Department of Otology, Neurotology and Skull Base Surgery, Royal Prince Alfred Hospital, Sydney, Australia.
Otol Neurotol. 2011 Apr;32(3):367-72. doi: 10.1097/MAO.0b013e3182096ddd.
Measurements of the proximity of the membranous labyrinth to the stapes footplate show considerable variation. Largely, such measurements have been from histologic sections of fixed temporal bones, which may be affected by shrinkage artifact and perspective distortion in the 2-dimensional plane.

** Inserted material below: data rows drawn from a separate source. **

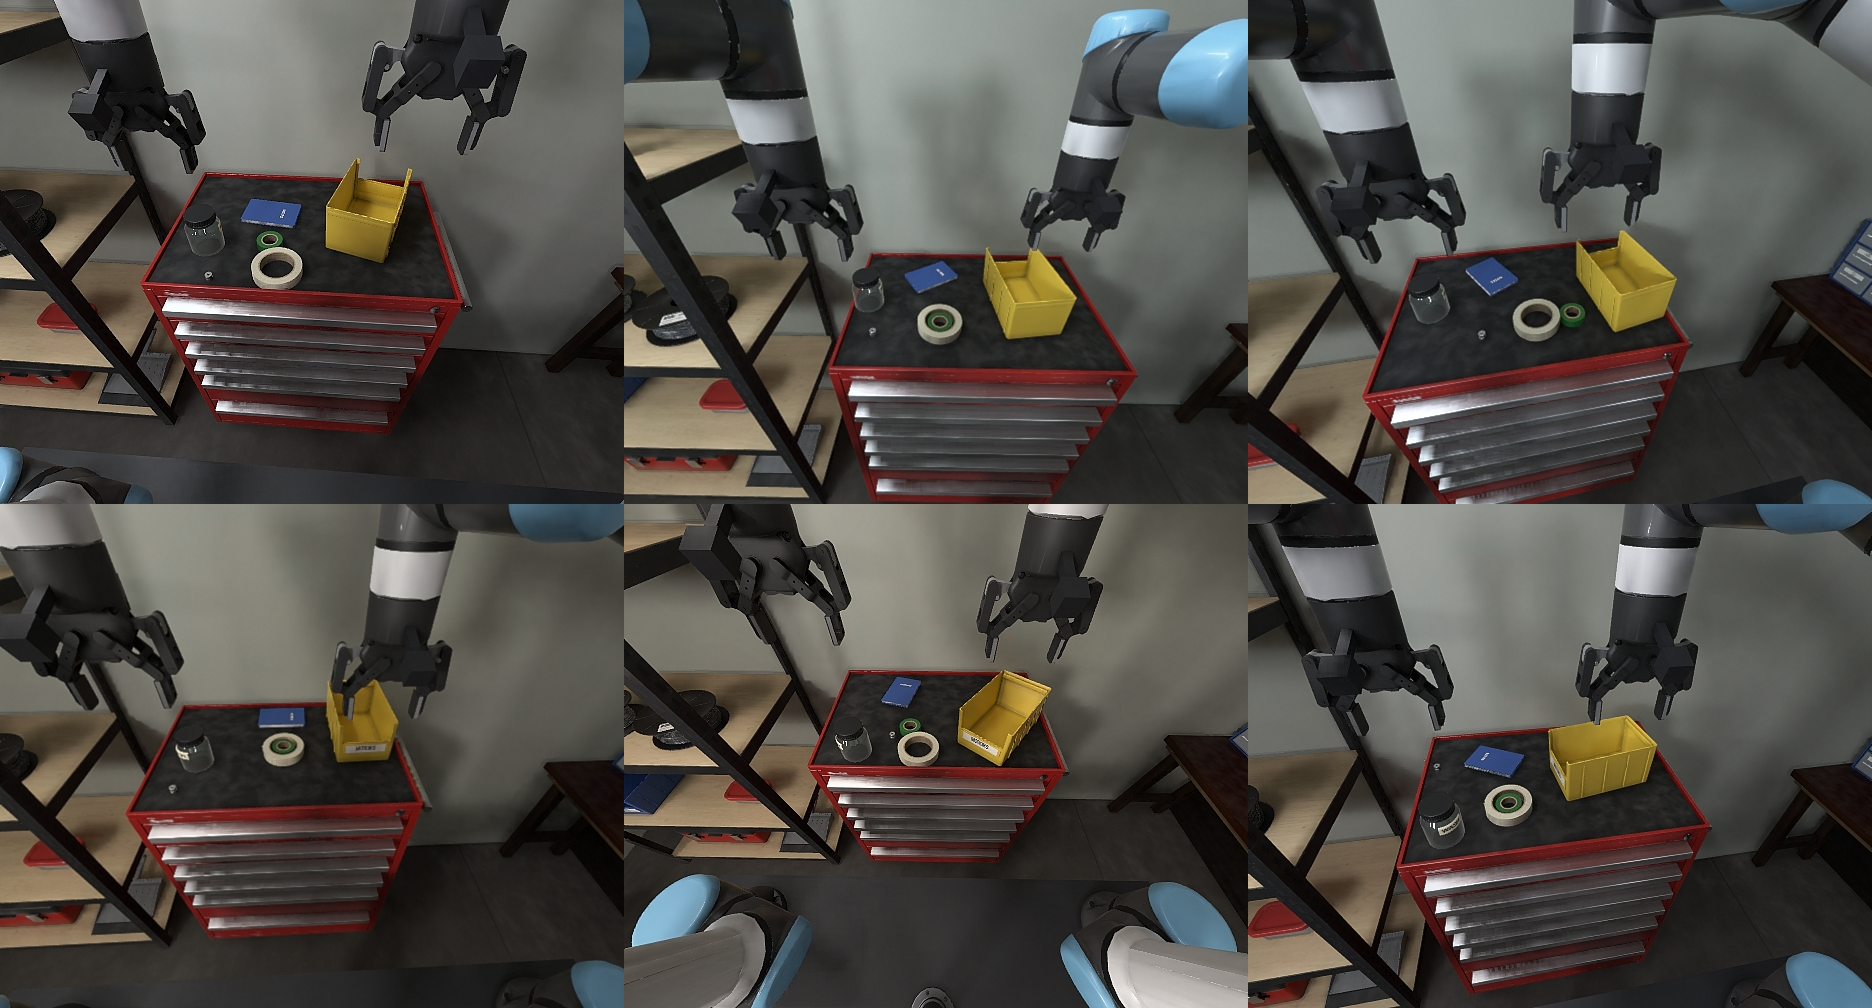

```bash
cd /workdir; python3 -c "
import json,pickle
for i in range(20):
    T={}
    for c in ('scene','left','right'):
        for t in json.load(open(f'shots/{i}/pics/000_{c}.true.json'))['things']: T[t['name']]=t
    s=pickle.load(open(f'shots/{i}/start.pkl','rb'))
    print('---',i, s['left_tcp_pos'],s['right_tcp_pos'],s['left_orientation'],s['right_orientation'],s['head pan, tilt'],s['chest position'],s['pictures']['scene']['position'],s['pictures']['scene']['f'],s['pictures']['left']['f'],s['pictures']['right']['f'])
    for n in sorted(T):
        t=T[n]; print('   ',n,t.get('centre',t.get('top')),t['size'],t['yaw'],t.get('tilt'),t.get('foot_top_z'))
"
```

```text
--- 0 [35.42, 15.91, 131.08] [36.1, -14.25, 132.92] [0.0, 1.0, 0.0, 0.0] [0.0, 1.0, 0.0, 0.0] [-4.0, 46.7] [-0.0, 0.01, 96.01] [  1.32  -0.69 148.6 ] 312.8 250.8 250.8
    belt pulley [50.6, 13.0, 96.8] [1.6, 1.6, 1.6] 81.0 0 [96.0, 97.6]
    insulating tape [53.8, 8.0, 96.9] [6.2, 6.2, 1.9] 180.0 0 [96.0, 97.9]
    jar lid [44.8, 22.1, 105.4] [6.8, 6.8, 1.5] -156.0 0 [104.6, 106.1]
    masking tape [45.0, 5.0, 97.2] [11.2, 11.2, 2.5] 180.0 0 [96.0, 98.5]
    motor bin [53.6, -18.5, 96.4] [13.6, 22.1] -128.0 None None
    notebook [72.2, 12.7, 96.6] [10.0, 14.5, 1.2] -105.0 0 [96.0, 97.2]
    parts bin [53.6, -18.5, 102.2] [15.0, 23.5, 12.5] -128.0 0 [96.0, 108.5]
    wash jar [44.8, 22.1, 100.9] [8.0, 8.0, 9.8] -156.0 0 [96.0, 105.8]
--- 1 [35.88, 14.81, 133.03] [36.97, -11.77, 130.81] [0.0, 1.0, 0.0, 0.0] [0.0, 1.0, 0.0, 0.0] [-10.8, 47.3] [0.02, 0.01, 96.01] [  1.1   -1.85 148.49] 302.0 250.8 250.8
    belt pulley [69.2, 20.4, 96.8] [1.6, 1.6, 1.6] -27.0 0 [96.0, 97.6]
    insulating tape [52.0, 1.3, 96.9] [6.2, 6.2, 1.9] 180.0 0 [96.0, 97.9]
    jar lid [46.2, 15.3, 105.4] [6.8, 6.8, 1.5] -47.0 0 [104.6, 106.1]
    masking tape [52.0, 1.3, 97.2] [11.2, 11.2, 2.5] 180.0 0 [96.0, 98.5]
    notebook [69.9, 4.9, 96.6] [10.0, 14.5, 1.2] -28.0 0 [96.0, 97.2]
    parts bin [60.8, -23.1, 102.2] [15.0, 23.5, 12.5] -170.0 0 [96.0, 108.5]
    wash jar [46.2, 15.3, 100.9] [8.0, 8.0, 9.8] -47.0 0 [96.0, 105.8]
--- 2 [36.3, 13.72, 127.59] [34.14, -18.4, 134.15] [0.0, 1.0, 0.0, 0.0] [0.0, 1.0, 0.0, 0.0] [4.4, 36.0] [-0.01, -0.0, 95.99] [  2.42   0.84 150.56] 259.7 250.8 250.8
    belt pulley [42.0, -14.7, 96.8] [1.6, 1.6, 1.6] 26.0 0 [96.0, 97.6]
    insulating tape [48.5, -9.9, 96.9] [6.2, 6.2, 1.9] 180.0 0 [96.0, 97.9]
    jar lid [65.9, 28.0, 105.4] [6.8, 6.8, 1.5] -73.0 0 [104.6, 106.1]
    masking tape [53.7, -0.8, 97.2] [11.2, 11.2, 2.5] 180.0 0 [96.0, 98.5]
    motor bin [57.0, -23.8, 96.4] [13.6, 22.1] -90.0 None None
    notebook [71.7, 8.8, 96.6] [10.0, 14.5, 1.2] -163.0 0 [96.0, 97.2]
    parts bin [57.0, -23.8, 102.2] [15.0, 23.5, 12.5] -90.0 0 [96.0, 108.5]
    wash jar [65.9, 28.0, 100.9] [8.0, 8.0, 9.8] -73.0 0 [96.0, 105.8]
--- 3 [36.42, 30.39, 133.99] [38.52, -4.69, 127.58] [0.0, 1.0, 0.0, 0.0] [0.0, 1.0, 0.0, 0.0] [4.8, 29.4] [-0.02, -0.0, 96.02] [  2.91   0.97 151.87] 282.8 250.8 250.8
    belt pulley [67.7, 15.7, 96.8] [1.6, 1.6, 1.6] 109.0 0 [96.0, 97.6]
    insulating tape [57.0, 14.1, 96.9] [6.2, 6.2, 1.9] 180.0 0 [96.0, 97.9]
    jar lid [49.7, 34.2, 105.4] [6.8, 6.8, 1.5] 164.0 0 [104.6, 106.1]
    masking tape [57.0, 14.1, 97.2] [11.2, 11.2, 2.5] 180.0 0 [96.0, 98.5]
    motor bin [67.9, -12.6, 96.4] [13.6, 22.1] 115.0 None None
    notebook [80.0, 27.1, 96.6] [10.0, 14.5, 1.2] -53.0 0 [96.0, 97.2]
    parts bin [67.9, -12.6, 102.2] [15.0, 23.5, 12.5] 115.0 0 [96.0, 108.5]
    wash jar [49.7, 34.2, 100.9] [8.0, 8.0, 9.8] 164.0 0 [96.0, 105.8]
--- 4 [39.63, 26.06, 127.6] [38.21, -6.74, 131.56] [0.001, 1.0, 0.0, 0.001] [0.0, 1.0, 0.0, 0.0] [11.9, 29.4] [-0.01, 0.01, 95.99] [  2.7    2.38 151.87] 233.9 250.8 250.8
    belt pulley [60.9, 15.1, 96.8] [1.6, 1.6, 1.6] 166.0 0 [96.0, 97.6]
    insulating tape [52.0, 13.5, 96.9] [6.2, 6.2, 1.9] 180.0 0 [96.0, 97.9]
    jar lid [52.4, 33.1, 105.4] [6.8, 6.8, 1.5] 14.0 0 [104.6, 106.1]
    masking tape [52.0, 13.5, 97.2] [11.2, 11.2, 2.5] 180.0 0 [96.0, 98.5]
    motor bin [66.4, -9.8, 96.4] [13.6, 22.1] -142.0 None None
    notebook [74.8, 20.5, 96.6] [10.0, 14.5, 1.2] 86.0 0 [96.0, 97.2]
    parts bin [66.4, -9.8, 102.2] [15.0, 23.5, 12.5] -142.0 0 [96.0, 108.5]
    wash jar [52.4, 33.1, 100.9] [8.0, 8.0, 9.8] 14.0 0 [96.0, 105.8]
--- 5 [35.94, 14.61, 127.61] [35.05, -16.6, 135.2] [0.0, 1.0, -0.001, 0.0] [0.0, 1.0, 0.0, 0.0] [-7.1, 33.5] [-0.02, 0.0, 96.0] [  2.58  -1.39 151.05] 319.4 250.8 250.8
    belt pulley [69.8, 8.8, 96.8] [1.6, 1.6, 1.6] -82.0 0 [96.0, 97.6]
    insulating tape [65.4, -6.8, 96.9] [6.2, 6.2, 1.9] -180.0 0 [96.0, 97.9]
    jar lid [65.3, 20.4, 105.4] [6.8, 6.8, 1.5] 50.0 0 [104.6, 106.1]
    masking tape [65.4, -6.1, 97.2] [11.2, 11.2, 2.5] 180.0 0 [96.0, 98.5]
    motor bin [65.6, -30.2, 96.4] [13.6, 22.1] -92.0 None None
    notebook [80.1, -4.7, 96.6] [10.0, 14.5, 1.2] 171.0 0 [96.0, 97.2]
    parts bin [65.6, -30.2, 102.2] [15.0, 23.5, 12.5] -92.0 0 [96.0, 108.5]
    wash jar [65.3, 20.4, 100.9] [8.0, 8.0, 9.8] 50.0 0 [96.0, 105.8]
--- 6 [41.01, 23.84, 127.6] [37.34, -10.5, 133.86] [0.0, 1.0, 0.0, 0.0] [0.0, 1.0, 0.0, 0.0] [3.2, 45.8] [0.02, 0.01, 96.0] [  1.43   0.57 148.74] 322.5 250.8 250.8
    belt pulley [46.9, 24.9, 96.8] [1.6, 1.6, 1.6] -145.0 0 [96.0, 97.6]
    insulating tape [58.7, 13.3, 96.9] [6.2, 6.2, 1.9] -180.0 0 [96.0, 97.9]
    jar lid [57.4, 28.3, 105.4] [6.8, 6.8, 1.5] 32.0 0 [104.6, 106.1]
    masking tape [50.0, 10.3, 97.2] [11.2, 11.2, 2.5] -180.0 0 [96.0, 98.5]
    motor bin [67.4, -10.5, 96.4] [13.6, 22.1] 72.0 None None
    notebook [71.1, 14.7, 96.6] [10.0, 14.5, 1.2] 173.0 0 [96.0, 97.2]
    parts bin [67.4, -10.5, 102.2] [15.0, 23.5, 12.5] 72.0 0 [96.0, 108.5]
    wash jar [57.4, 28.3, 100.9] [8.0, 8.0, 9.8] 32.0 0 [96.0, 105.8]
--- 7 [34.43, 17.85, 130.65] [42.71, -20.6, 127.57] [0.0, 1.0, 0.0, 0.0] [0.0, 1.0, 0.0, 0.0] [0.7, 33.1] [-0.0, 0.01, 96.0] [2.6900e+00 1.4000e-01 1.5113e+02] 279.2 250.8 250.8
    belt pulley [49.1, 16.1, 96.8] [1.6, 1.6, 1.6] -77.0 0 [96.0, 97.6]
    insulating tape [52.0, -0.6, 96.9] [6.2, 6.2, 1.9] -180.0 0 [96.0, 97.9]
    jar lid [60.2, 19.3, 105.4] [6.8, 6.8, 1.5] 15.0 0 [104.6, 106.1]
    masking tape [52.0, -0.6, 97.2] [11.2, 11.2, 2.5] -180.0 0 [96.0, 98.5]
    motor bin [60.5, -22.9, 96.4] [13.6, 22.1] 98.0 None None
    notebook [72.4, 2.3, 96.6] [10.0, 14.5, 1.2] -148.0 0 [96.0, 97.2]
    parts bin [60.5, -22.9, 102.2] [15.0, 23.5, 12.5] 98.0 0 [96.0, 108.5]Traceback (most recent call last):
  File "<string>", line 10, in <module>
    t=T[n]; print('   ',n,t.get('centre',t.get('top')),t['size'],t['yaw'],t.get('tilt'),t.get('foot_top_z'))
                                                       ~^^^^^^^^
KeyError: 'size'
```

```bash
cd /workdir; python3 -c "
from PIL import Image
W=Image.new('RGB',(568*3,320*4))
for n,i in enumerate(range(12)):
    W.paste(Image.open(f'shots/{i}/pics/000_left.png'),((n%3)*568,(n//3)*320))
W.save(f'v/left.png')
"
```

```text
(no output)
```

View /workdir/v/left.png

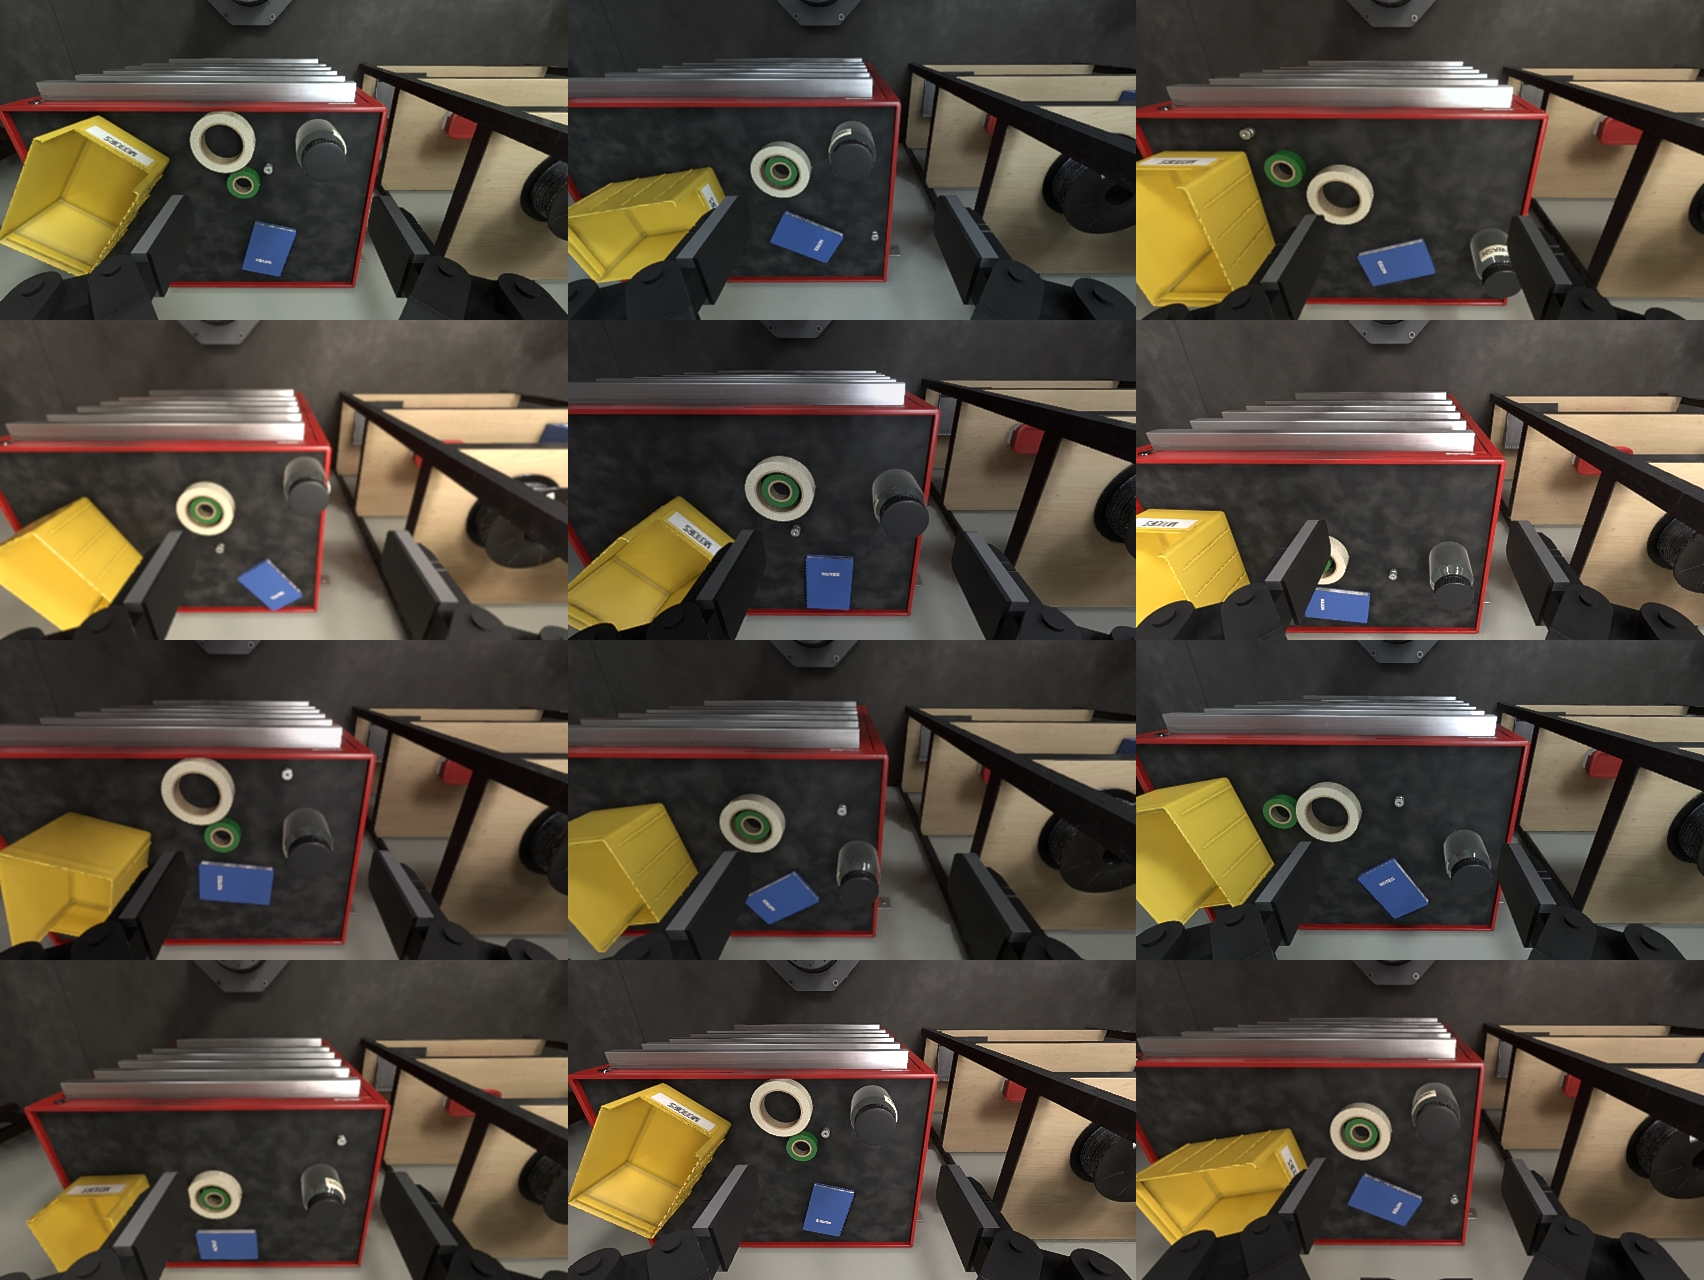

To overcome these problems, the present study undertook an analysis of the 3-dimensional (3D) architecture of the relationship of the stapes to the membranous labyrinth using high-resolution X-ray micro-computed tomography.
Eleven temporal bones were fixed with Karnovsky's fixative (known to minimize shrinkage), soaked in 2% osmium tetroxide, and scanned in a micro-computed tomography scanner. The otic capsule was intact to exclude sectioning artifact, and no alcohol was used to avoid tissue shrinkage. Measurements were taken in a vertical plane to provide distances from the utricle and saccule to the footplate, and 3D reconstruction of the spatial relationship of these structures was carried out. The relationship of these structures to a stapes piston also was studied.
The safest area of piston placement was the central and inferior part of the footplate. This was safe up to 0.5 mm depth at all areas except posterosuperiorly where the utricular macula is, on average, only 0.61 mm away from the footplate. The angle of insertion of the piston also influences the end result.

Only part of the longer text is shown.